Ich hatte immer noch den Eindruck, dass Hitlerwitze nicht ganz möglich sind

Ich hatte nicht auf Geselligkeit gehofft ich hatte gehofft sie
Julien Althuisius

Auf Marktplaats habe ich nach dem Spiel Who is it? gesucht, das bei meinen Töchtern in den Sommerferien ein großer Erfolg war. In meiner Gegend gab es nicht viele zu kaufen. Ich habe eine Anzeige für ein anderes Spiel gesehen, Secret Hitler. Es war die „Deluxe Edition“, mit einer orangeroten Schachtel, die unter anderem einen Totenkopf, eine sich windende Schlange und eine Friedenstaube darstellte. „Das ist das beste Spiel aller Zeiten“, schrieb mir ein befreundeter Kollege, nachdem ich einen Screenshot der Anzeige auf Instagram geteilt hatte. ‚Du weißt das?‘ Ich habe sie gebeten. „Weiß ich das?“ antwortete sie. „Ich bin der gerissenste Faschist, der dieses Spiel je gesehen hat.“

Ich fühlte mich alt und hoffnungslos naiv. Ich hatte immer noch den Eindruck, dass Hitlerwitze nicht funktionieren können und dass Hitlerunterhaltung nicht unbedingt viel weiter gehen sollte als bombastische Dokumentationen auf National Geographic. Aber anscheinend war die Welt schon bereit für ein Nazi-Gesellschaftsspiel.

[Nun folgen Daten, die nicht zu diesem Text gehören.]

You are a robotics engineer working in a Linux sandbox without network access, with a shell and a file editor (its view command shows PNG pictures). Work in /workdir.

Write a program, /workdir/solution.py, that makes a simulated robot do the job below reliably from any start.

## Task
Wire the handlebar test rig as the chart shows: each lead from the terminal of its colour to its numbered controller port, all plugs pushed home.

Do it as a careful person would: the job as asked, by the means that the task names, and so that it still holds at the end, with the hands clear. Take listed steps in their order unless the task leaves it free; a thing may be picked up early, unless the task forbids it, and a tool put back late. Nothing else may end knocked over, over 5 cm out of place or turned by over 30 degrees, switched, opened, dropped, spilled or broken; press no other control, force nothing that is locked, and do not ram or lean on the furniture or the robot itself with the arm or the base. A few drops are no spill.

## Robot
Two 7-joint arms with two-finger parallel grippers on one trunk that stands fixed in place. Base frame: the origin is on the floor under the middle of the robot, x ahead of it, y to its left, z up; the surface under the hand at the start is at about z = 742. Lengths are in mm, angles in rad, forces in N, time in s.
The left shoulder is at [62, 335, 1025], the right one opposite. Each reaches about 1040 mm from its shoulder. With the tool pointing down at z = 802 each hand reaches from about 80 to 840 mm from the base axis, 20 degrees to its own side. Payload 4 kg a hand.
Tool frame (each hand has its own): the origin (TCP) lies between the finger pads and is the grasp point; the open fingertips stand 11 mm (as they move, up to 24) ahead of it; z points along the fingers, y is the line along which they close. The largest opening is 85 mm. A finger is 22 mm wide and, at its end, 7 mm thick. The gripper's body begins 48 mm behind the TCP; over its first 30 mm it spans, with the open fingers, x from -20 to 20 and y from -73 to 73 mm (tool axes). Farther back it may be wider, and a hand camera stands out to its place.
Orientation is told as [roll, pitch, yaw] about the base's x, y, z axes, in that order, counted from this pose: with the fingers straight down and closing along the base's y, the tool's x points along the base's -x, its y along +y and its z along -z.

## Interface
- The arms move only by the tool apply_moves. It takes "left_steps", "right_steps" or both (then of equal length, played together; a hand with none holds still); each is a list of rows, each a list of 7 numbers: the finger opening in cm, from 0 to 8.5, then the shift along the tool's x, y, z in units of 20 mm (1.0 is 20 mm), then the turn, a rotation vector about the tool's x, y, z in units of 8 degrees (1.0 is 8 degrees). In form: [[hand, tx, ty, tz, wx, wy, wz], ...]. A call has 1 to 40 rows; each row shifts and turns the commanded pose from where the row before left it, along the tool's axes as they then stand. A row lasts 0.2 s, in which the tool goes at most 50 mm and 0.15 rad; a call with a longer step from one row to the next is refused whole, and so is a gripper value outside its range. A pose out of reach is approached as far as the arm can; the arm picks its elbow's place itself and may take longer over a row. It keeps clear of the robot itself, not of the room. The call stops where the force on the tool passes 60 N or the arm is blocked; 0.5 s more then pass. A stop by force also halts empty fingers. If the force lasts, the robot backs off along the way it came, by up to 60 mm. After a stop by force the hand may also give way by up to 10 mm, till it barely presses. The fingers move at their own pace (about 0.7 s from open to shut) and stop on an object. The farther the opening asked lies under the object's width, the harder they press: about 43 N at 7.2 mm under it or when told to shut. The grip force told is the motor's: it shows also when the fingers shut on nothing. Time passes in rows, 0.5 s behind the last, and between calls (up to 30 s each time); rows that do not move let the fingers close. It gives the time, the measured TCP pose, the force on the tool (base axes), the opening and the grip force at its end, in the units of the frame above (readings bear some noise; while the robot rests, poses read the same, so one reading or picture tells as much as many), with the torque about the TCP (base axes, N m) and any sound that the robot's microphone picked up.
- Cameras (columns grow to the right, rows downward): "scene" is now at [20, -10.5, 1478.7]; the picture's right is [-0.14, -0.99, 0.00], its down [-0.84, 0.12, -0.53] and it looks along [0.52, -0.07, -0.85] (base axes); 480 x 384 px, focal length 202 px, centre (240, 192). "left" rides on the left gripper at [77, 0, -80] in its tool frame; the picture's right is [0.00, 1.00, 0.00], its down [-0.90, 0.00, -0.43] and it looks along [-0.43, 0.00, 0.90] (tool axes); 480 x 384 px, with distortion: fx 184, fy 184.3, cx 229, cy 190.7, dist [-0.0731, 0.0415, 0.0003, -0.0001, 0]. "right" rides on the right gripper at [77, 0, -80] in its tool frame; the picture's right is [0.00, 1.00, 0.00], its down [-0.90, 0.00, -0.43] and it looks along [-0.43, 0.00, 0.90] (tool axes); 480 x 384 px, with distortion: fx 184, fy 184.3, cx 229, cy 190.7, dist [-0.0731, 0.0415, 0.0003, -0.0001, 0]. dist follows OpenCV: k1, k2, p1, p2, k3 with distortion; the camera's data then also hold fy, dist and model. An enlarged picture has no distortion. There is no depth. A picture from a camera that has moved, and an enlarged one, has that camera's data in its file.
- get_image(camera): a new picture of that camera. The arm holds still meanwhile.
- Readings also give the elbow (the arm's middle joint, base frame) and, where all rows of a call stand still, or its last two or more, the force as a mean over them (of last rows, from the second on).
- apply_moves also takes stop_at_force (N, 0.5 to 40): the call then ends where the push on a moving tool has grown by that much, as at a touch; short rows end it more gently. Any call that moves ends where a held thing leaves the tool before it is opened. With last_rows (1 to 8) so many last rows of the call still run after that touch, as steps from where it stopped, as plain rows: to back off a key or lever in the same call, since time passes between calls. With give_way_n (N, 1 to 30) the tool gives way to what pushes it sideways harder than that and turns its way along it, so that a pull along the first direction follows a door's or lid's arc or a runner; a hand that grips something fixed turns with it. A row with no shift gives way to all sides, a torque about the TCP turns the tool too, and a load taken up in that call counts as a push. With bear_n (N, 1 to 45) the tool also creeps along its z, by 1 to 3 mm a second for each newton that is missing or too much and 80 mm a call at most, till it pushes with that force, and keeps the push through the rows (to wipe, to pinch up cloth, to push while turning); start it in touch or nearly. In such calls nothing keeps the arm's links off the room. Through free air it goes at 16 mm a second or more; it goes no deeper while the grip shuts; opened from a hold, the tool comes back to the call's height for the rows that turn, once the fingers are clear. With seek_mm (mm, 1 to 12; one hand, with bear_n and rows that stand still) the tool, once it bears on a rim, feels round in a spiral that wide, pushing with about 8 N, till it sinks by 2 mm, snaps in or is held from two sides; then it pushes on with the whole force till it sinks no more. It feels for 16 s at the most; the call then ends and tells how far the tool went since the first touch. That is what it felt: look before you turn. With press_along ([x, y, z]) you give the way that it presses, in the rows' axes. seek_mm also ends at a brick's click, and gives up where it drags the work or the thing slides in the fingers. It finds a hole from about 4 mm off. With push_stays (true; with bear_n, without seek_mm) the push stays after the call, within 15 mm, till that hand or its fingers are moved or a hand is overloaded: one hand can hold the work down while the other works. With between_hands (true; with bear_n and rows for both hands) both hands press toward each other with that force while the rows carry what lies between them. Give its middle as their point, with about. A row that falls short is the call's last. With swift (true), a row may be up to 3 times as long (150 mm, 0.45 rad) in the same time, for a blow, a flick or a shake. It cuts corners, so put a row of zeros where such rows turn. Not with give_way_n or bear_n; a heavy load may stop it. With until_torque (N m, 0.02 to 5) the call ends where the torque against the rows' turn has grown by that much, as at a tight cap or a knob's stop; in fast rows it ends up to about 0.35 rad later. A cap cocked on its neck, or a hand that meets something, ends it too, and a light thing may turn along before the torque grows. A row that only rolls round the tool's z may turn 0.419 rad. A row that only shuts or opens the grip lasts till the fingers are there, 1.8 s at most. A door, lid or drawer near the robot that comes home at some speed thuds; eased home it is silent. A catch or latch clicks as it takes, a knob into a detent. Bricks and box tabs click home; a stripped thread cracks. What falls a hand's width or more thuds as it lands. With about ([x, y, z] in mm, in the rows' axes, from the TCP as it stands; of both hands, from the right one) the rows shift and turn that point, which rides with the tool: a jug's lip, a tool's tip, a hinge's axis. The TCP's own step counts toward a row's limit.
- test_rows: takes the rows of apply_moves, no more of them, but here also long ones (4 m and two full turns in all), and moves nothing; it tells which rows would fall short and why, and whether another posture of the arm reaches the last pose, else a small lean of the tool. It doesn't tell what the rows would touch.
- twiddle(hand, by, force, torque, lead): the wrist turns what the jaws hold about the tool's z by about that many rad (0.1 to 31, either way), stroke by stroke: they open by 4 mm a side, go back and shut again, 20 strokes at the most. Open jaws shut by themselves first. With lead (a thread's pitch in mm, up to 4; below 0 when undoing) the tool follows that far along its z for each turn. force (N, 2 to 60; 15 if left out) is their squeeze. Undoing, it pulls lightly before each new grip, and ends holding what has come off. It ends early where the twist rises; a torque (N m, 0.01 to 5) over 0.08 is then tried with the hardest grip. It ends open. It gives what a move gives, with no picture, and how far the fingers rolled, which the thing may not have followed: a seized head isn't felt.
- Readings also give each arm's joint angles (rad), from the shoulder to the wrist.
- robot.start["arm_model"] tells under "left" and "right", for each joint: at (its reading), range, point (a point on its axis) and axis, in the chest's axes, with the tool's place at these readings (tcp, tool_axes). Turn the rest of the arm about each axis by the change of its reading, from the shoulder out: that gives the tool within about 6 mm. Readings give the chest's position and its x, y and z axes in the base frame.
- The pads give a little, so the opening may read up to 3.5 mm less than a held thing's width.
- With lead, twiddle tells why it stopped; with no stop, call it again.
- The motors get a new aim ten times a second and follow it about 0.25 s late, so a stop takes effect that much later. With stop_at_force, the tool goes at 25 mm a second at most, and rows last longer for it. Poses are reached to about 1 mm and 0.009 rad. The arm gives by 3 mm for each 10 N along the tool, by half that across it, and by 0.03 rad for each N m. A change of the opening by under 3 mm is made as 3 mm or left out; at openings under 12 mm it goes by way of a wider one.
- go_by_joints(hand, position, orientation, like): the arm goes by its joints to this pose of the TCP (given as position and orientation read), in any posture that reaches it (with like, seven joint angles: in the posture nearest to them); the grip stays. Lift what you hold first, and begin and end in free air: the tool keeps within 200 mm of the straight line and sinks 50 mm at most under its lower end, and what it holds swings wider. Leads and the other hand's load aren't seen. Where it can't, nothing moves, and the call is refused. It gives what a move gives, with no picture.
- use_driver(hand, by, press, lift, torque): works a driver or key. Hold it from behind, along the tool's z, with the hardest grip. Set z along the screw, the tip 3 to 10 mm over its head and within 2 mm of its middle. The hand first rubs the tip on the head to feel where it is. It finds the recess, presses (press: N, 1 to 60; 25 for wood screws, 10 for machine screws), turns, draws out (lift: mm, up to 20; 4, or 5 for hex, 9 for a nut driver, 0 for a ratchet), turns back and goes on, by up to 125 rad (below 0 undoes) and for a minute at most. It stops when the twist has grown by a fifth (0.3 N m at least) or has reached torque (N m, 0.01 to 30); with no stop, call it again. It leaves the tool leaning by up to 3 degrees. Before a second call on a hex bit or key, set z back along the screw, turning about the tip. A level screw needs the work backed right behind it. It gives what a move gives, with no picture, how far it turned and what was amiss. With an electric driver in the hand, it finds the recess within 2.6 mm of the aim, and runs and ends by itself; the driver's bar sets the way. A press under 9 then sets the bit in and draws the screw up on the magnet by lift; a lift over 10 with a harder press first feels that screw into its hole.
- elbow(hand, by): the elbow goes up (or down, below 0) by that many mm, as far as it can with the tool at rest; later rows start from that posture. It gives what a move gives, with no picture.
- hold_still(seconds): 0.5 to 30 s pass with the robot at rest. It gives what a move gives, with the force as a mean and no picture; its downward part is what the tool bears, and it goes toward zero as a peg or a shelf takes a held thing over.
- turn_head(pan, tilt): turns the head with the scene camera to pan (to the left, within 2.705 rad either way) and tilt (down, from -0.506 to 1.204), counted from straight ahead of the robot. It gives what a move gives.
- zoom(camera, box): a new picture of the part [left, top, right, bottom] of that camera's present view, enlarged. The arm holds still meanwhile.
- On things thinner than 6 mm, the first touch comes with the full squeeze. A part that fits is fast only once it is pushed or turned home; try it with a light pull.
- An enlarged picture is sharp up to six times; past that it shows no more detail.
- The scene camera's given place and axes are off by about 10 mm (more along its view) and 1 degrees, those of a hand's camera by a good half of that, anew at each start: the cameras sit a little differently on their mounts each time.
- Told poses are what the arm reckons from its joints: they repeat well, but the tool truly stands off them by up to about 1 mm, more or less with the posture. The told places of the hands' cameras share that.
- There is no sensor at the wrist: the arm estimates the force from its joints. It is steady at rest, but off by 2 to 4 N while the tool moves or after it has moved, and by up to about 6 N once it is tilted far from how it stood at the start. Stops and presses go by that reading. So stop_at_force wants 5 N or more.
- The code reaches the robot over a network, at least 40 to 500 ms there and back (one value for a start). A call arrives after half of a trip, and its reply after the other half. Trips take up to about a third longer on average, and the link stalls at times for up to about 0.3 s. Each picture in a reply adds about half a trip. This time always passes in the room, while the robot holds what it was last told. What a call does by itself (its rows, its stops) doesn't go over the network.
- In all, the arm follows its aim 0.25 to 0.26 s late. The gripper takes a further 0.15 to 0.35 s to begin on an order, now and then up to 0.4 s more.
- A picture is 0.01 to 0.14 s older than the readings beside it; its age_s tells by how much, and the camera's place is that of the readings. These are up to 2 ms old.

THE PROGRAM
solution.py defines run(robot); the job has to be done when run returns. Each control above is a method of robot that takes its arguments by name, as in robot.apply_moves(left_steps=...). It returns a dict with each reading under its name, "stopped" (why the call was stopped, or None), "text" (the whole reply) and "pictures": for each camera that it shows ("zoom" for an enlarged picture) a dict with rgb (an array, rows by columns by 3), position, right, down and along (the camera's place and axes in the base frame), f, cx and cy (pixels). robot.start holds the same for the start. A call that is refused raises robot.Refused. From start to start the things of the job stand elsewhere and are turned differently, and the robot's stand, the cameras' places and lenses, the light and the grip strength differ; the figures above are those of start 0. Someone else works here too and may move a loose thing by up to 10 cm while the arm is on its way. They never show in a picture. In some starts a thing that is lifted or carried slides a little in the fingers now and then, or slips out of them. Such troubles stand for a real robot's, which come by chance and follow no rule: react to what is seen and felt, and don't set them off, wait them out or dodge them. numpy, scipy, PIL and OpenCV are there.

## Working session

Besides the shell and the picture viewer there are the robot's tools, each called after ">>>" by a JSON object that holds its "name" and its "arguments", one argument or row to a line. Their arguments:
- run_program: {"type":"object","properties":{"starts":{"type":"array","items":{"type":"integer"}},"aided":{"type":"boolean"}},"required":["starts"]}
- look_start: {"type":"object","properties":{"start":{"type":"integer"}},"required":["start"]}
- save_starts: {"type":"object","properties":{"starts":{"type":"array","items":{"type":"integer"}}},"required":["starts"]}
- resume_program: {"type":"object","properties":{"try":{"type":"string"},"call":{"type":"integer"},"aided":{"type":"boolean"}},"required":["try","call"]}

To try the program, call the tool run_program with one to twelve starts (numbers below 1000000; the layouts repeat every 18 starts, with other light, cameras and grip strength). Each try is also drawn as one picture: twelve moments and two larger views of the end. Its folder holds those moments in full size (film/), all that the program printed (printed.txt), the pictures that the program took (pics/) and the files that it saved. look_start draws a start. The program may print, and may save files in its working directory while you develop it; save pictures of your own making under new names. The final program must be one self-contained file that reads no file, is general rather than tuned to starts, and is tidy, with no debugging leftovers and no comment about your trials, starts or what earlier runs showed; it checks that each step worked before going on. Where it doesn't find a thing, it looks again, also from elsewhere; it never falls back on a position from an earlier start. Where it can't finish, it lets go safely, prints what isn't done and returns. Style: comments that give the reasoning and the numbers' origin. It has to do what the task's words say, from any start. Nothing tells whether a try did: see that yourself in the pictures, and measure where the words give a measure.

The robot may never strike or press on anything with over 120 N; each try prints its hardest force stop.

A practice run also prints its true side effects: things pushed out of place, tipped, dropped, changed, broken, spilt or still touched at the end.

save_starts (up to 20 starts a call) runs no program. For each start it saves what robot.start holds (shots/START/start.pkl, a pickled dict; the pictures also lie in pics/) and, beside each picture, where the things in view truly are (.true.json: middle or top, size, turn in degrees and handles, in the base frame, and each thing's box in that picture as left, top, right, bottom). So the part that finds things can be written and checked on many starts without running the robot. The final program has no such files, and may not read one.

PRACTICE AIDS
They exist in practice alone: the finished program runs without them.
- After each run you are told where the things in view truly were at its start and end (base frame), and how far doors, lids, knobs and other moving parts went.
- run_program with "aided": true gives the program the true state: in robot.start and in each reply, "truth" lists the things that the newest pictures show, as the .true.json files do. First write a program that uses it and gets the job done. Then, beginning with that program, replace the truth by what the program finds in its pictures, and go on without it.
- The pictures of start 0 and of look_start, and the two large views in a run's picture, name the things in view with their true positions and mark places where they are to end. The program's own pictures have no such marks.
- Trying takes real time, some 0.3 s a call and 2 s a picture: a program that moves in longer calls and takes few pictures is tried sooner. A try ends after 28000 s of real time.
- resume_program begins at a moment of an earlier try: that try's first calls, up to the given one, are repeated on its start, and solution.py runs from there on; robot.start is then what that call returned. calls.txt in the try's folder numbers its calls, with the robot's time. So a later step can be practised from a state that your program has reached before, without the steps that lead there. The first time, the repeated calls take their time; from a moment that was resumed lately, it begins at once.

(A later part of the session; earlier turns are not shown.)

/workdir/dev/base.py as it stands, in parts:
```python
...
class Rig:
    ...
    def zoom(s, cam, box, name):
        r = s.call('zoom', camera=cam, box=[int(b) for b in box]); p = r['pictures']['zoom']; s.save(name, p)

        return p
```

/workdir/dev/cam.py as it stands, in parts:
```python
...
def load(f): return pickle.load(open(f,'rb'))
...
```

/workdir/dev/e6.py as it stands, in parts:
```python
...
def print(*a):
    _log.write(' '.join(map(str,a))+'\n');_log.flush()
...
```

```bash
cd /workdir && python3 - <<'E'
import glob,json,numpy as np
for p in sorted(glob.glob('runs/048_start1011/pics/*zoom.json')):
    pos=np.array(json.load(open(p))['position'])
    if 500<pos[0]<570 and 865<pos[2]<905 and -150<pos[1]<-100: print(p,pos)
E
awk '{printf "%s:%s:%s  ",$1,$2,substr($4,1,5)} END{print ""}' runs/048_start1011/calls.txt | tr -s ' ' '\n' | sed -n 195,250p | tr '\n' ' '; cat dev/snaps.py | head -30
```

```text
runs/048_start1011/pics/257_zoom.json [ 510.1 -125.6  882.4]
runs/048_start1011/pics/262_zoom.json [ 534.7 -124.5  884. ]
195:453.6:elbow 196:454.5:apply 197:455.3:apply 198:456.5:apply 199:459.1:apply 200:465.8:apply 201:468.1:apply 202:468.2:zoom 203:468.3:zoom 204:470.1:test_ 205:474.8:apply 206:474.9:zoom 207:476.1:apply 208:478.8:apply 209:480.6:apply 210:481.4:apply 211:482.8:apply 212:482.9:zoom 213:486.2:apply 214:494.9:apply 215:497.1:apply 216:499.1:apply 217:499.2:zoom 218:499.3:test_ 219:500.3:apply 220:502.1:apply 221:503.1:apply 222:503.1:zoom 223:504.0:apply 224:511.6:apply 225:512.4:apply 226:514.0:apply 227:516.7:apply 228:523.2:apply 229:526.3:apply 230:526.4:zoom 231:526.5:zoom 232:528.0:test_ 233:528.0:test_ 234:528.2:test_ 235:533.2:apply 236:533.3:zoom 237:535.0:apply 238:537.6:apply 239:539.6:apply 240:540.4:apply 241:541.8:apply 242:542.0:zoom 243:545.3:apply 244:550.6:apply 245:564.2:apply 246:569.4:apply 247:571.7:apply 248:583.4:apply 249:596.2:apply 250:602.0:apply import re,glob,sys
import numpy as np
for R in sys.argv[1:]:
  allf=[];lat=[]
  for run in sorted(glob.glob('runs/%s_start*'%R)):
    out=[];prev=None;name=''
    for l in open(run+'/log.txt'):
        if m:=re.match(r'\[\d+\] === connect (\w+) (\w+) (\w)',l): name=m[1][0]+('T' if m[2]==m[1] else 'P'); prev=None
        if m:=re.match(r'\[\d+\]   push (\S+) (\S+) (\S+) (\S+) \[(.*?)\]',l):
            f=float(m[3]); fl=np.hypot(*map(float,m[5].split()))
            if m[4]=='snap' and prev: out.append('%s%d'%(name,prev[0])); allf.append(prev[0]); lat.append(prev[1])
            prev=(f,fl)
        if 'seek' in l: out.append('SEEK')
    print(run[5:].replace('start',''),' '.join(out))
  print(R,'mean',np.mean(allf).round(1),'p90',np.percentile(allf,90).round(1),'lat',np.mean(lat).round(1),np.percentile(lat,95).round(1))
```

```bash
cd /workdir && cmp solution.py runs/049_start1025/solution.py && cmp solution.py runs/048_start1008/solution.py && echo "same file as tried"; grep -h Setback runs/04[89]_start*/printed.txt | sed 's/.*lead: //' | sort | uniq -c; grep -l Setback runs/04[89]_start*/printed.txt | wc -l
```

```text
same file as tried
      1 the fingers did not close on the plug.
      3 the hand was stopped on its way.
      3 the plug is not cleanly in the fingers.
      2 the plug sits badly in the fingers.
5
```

Ein paar Wochen später bekam ich eine Nachricht. Darauf stand ein Datum, dazu der Text: „Geheimer Hitler in illustrer Gesellschaft. Bist du dabei?‘. Meine Neugier überwand die schwachen Hitler-Prinzipien, und an diesem Abend radelte ich zu der Adresse, die sie mir gegeben hatte. Irgendwo hatte ich erwartet, in einer verborgenen Höhle zu landen, wo Fackeln spärliches Licht spenden würden und schattenhafte Gestalten mit Kapuzen im Schatten verweilen und unverständliche Sätze murmeln würden. Aber es war nur eine geschmackvoll beleuchtete Wohnung im Obergeschoss mit einem schönen Holzboden, in der ich von einer jungen, blonden und hübschen Gastgeberin, die sich auch als schwanger herausstellte, herzlich empfangen wurde. Und auch der Rest der Gesellschaft erwies sich als recht liebenswürdig.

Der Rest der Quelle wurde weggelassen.